Tuesday 22 January 2008

Just a placebo

Placebo

The idea that homeopathy is ‘just a placebo’ is a common criticism, however there are several studies which look at treatment of children or animals who could not have been influenced by any kind of placebo effect. These are just two examples of papers which address the issue of placebo.

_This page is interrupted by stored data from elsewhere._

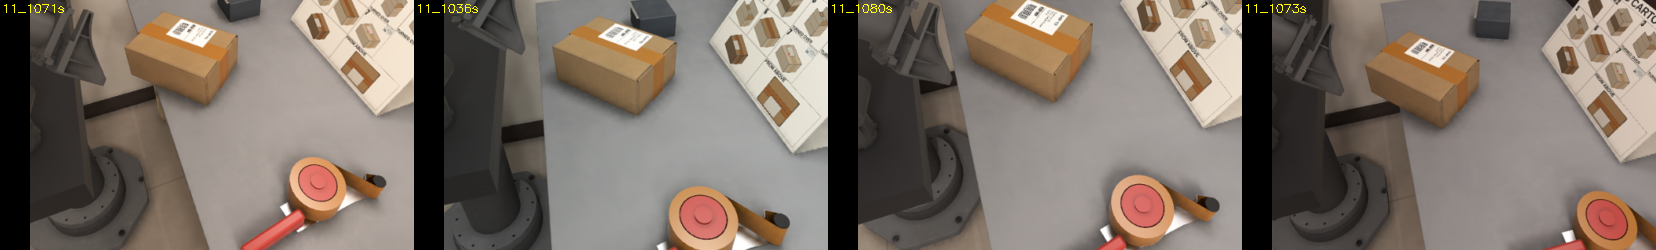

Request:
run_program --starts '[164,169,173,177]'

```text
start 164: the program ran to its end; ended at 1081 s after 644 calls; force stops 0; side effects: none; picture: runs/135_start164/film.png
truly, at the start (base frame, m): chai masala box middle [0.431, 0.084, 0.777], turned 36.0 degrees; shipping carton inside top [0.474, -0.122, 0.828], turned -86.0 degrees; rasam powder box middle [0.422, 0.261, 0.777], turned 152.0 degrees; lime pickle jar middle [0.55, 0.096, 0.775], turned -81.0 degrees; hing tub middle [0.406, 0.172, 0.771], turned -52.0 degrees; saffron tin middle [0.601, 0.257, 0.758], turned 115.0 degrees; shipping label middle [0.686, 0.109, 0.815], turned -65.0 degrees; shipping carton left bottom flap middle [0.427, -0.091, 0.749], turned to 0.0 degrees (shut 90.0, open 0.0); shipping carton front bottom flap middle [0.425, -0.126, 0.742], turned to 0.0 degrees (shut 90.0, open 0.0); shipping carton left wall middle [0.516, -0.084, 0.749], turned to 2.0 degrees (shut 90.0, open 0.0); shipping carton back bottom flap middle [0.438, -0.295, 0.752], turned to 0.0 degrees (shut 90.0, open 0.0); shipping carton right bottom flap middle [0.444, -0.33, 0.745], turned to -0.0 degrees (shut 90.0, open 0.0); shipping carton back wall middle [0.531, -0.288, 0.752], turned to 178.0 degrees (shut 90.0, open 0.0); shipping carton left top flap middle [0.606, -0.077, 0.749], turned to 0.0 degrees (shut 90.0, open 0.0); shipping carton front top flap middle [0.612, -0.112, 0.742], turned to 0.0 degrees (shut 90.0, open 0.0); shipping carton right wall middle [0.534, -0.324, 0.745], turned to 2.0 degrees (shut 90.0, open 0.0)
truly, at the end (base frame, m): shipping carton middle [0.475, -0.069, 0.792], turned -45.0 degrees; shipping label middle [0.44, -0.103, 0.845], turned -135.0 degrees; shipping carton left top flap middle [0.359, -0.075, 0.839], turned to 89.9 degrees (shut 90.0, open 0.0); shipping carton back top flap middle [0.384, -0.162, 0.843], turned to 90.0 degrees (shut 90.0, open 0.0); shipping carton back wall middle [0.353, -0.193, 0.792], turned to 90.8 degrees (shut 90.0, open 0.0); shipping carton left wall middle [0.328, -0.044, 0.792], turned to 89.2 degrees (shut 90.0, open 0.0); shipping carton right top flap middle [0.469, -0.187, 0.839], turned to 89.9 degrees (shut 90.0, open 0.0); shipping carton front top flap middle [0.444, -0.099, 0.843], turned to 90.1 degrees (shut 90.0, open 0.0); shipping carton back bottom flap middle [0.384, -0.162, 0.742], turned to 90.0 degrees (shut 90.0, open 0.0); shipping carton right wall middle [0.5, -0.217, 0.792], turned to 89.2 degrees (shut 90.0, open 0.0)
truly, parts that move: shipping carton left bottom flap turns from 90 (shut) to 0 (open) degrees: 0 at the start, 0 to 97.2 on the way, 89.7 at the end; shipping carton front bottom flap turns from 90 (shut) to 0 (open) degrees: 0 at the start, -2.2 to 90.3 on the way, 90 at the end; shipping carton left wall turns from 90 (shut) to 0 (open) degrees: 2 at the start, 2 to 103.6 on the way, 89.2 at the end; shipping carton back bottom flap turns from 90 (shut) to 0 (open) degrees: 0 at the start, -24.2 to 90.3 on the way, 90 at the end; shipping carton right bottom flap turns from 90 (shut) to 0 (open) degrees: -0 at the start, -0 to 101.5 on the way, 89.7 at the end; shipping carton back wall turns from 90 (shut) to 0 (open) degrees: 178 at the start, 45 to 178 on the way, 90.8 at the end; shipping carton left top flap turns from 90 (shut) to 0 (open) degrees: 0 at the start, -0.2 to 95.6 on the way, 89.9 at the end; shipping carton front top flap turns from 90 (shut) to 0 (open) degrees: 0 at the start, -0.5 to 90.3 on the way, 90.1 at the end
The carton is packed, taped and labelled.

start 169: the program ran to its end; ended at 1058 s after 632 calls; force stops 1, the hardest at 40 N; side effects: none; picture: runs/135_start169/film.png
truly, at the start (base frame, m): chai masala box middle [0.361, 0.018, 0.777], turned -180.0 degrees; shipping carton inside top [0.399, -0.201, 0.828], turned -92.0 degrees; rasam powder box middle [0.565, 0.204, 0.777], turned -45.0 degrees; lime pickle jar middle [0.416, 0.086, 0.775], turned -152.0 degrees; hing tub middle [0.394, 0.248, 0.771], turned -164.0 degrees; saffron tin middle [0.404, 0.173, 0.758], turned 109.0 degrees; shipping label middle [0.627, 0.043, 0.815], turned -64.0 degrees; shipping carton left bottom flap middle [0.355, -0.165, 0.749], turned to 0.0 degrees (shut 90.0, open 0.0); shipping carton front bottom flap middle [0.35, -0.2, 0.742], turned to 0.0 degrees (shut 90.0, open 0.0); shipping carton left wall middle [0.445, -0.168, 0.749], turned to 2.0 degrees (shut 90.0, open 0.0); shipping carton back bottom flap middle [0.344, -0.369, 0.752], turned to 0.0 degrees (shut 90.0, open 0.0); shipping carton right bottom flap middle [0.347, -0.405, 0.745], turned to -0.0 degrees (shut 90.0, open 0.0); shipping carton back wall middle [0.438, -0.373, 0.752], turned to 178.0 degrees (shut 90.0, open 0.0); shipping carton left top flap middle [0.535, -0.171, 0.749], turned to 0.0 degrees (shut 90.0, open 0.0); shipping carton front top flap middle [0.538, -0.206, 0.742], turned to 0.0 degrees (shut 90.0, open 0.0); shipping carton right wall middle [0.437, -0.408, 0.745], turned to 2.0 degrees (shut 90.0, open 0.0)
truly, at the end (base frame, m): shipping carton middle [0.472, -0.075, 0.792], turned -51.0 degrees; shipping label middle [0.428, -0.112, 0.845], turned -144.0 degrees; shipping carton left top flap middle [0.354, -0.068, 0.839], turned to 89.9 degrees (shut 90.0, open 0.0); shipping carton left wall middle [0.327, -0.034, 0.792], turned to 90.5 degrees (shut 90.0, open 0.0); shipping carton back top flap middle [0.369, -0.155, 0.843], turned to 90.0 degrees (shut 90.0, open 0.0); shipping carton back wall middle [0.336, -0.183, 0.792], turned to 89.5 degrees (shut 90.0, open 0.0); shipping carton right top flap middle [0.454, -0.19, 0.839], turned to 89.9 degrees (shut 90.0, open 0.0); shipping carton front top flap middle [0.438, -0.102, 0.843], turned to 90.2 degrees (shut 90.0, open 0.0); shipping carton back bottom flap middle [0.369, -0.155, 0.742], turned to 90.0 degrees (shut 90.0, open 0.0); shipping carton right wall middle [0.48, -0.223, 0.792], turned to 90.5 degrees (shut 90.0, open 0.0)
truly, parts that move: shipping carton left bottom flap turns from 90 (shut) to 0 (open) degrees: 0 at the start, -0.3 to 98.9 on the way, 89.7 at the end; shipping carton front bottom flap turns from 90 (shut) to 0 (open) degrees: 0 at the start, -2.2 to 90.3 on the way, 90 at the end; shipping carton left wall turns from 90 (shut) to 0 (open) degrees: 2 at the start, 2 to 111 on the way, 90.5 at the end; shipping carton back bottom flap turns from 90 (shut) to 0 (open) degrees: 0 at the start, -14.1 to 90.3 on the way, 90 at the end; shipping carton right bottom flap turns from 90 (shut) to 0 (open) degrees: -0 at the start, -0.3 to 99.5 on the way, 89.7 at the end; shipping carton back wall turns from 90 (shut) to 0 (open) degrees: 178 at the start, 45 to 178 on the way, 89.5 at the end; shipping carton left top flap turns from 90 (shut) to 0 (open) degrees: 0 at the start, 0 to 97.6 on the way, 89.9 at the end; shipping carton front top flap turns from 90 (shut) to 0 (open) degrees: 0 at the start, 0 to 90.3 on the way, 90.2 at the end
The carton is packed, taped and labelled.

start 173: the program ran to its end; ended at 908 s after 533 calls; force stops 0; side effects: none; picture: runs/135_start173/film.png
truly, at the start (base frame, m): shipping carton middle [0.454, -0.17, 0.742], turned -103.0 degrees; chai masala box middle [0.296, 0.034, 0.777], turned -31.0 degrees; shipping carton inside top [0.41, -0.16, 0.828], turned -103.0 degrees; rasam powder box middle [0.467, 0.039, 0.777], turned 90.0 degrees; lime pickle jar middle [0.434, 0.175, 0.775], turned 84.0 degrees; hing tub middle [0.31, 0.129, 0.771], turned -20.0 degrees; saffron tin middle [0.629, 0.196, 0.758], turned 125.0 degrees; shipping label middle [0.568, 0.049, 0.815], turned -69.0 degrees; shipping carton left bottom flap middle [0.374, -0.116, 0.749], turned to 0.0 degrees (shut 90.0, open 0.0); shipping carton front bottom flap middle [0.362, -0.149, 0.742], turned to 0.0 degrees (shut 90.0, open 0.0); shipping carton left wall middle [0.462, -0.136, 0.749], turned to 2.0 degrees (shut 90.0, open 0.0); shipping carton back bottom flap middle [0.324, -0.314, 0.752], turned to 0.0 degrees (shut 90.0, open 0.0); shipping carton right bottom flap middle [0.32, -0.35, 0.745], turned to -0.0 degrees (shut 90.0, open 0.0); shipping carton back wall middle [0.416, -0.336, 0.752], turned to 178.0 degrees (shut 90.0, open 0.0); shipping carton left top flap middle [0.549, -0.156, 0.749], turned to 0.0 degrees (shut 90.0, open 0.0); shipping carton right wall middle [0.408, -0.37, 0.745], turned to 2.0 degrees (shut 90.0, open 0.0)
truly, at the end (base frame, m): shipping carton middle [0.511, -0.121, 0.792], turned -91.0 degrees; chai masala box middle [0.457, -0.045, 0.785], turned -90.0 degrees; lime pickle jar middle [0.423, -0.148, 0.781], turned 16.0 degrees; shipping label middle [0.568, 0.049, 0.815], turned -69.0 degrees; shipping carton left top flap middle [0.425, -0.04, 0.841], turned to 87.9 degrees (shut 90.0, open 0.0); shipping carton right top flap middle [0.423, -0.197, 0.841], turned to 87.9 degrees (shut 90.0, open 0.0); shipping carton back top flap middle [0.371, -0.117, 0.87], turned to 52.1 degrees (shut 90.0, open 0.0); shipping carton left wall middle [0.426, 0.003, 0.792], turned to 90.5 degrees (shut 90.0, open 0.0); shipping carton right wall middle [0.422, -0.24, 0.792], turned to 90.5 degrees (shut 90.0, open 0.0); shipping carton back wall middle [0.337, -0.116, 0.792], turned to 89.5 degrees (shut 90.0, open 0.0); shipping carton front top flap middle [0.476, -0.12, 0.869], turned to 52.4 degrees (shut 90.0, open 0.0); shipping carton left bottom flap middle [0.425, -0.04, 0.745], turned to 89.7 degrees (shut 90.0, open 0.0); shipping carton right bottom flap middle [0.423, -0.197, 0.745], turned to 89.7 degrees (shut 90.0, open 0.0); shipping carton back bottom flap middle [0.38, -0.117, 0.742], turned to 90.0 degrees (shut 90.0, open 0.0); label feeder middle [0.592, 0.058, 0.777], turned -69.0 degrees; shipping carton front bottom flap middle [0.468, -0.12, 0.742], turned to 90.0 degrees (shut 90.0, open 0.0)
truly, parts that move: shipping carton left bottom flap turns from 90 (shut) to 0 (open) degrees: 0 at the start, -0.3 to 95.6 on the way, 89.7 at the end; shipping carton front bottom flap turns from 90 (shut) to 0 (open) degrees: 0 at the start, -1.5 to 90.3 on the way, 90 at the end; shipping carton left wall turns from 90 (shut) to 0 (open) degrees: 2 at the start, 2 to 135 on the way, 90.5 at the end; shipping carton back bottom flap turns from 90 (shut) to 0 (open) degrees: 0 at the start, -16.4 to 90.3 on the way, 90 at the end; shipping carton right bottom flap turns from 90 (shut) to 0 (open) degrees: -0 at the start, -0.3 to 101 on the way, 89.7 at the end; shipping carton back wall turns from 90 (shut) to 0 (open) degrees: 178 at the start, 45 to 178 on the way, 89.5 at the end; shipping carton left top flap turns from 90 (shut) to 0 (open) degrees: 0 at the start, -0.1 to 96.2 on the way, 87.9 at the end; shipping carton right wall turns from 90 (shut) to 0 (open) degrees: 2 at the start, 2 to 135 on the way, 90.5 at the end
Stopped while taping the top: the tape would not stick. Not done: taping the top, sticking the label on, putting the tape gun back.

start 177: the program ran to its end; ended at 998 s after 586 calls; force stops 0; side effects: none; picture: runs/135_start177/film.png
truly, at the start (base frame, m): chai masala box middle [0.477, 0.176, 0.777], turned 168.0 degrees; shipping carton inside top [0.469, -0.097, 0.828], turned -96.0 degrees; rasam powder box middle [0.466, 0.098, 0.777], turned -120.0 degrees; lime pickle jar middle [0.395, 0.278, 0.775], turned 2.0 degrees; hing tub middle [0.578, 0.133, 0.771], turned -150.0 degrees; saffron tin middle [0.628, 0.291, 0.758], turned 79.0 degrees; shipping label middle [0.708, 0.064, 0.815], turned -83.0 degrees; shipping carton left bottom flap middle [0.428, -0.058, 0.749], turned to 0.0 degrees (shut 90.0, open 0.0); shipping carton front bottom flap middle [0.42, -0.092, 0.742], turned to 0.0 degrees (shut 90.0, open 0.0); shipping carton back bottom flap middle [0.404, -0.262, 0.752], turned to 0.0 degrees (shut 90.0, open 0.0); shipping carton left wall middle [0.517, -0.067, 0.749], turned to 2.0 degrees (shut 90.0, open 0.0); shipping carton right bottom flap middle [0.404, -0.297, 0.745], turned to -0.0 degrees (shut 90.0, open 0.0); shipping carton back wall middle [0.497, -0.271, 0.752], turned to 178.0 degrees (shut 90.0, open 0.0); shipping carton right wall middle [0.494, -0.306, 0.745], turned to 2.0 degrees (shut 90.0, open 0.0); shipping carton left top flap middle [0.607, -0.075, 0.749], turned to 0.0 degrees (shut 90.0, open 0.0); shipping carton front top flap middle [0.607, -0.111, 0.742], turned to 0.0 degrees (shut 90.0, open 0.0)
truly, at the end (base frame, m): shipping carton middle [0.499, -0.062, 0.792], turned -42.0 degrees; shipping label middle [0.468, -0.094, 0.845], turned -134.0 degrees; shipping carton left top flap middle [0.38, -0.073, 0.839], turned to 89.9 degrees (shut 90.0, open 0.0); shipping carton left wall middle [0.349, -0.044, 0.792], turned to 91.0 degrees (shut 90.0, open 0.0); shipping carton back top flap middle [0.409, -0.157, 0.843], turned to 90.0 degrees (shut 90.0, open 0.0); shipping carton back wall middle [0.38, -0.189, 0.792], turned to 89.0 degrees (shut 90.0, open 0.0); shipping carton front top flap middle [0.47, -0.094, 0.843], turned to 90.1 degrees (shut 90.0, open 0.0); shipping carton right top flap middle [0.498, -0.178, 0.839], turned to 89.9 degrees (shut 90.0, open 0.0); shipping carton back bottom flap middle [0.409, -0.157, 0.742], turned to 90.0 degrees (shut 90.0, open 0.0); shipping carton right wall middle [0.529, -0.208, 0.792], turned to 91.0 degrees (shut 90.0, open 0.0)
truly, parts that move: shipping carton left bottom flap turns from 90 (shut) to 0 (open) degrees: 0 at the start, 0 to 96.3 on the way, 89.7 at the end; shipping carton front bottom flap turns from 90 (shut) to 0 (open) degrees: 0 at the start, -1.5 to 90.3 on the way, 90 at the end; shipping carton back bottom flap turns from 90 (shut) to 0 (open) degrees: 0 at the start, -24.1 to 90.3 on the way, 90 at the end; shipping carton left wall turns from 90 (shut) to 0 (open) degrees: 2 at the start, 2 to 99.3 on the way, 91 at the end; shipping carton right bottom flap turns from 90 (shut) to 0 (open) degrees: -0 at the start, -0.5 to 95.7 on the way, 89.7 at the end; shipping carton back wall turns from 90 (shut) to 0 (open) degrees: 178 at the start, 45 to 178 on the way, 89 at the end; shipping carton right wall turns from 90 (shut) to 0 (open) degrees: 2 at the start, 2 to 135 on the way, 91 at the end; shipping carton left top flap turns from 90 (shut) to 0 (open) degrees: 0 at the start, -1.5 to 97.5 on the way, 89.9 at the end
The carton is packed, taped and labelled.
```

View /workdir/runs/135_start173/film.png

There are three well-known studies where children given homeopathic remedies showed a highly significant result in the duration of childhood diarrhoea. It should be noted that the World Health Organisation consider childhood

diarrhoea to be the number one public health problem today because of the millions of children who die every year from dehydration from diarrhoea.

Jacobs J, Jonas WB, Jiménez-Pérez M, Crothers D

Homeopathy for childhood diarrhoea: combined results and meta-analysis from three randomized, controlled clinical trials. Pediatr Infect Dis J. 2003 Mar;22(3):229-34

Article abstract available at

http://www.ncbi.nlm.nih.gov/sites/entrez?cmd=Retrieve&db=PubMed&list_

uids=12634583&dopt=AbstractPlus

Researchers at the University of Glasgow have conducted several studies into the effect of serially agitated high dilutions of an allergen (30C, which contains no molecules of the original substance) on patients with allergic rhinitis. These were not trials of treatment but they were designed to address the placebo hypothesis, using allergy as a model. In 2000 they performed a meta-analysis, reviewing all the data from four studies on allergic conditions, which totalled 202 subjects. The results of this meta-analysis were so substantial (P=0.0004) that the authors concluded that either homeopathic medicines work or controlled clinical trials do not. Because modern science is based on controlled clinical trials, it is a more likely conclusion that homeopathic medicines are effective.


Taylor, M., Reilly, D., Llewellyn-Jones, R., McSharry, C., Aitchison, T. Randomised controlled trial of homeopathy versus placebo in perennial allergic rhinitis with overview of four trial series. British Medical Journal 2000; 321: 471-6.